Antelope Valley Wildflower Bloom Disappointing

Antelope Valley California Poppy Reserve  posted the following report today (4/15/11)

“It looks like this just isn’t a big year for poppies. We usually have our peak around this time, but it doesn’t appear that we’ll really have a “peak”, just an extended minimal display, possibly through the end of May.

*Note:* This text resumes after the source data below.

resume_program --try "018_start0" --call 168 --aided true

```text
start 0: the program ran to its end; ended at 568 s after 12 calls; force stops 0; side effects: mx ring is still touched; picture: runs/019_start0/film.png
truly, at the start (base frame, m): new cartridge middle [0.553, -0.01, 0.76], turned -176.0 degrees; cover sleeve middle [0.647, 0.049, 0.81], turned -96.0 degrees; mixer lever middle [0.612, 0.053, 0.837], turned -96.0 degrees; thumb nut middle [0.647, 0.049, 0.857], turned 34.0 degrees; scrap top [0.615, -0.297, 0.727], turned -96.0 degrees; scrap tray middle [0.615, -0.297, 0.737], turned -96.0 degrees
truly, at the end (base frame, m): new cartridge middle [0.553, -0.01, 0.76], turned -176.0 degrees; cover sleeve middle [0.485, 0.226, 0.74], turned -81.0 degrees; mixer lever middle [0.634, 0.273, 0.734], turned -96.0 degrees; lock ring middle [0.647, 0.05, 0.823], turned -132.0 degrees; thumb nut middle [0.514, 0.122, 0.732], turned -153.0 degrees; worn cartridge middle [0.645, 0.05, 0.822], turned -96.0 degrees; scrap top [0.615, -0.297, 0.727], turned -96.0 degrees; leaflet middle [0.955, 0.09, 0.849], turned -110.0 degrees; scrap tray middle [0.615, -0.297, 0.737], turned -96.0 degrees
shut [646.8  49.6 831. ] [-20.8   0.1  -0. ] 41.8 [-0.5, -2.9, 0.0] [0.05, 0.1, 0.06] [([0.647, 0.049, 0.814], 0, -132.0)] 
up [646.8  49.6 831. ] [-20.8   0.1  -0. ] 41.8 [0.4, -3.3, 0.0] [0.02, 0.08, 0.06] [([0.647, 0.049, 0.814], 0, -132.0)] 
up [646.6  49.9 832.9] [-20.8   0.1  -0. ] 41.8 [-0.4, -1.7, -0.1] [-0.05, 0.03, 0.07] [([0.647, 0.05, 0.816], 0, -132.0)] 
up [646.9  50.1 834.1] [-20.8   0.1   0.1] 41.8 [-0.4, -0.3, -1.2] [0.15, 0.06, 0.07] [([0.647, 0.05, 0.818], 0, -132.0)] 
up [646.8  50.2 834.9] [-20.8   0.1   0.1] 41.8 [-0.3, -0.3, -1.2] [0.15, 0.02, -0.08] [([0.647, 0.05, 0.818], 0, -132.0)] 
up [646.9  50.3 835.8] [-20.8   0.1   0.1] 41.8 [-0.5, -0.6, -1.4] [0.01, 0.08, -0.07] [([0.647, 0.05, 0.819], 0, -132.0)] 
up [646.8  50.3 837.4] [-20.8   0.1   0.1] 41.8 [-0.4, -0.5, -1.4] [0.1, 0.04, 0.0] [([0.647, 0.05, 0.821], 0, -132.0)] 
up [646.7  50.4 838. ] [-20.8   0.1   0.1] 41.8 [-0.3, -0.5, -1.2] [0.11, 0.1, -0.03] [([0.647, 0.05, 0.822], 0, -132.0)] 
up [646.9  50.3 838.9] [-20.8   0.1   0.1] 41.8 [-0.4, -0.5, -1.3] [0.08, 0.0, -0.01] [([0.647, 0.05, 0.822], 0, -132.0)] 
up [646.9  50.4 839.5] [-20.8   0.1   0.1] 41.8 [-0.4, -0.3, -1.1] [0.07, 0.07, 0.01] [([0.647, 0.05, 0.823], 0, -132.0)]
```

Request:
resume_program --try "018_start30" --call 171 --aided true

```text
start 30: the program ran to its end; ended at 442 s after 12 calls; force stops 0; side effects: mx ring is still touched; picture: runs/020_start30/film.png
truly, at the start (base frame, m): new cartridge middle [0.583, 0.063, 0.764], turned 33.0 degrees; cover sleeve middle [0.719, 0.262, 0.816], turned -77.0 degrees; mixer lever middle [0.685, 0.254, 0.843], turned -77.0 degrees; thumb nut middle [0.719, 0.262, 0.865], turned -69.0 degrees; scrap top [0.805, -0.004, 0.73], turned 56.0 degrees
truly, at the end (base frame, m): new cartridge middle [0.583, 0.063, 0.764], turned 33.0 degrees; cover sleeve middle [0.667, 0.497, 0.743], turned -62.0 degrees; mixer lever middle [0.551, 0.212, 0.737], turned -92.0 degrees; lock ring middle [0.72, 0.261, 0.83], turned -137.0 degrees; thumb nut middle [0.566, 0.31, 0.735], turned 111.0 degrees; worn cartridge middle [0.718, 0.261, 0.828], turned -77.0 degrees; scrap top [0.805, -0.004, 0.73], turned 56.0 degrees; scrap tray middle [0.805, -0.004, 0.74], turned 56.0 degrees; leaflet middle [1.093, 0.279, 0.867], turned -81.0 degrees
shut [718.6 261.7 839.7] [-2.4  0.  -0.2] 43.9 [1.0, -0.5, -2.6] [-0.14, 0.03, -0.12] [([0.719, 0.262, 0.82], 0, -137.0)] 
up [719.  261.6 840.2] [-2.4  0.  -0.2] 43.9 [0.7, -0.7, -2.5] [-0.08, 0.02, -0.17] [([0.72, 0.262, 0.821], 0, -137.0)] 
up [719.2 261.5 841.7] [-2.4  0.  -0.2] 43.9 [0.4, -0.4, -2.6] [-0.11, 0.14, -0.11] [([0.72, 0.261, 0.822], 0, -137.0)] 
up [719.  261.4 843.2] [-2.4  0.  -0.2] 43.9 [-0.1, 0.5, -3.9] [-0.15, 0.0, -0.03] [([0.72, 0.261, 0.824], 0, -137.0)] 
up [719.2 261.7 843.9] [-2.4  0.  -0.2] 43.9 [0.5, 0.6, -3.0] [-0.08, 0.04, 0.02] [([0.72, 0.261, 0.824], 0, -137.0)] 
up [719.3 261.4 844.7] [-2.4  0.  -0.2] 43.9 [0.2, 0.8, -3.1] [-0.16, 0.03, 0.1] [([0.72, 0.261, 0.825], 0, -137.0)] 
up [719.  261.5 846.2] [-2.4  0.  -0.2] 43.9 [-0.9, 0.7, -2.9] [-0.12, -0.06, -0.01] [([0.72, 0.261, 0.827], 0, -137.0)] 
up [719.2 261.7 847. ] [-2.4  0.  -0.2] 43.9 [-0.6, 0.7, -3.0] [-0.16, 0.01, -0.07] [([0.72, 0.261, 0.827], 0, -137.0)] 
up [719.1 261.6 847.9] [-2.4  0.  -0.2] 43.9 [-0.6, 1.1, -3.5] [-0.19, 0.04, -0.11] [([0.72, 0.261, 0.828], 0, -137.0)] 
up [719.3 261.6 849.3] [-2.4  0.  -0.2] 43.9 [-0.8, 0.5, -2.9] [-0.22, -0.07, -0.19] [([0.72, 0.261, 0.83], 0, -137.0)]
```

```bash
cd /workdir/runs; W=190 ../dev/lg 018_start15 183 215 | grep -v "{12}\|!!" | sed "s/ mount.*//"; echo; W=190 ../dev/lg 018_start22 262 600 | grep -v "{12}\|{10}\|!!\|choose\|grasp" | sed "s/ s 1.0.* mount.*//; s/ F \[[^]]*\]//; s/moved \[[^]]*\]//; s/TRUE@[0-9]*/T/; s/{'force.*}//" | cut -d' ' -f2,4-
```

This has been a rather unusual spring for wildflower displays.  Even though the first seed germination-triggering rain storm came early last fall, the first poppy blossoms were not seen until late February; a month or more later than past years with similar early rain storms.  The poppy display can be called, at best, modest; a disappointing season so far.  The good news is that a large percent of the growing poppy plants are still small and have not yet put out their first blossom so it will likely be a longer season, especially with the major late season rain storm in late March helping to keep the soil moist.

The perennial grape soda lupine was also late in starting to bloom but these plants now have beautiful displays of the tall blue/purple flower stems covering the plants.  This year’s displays of owl’s clover, another favorite of Reserve visitors, have been better than most recent years.  Some mid-season plants such as chia and Fremont pincushion are now starting to blossom.  In a couple of weeks, the silver puffs should be providing carpets of their silver spherical seedheads.  The wishbone bushes are just now starting to form buds so it will also be a few weeks before these beautiful blue blossoms are showing.  To date, more than 40 different wildflowers have bloomed this spring.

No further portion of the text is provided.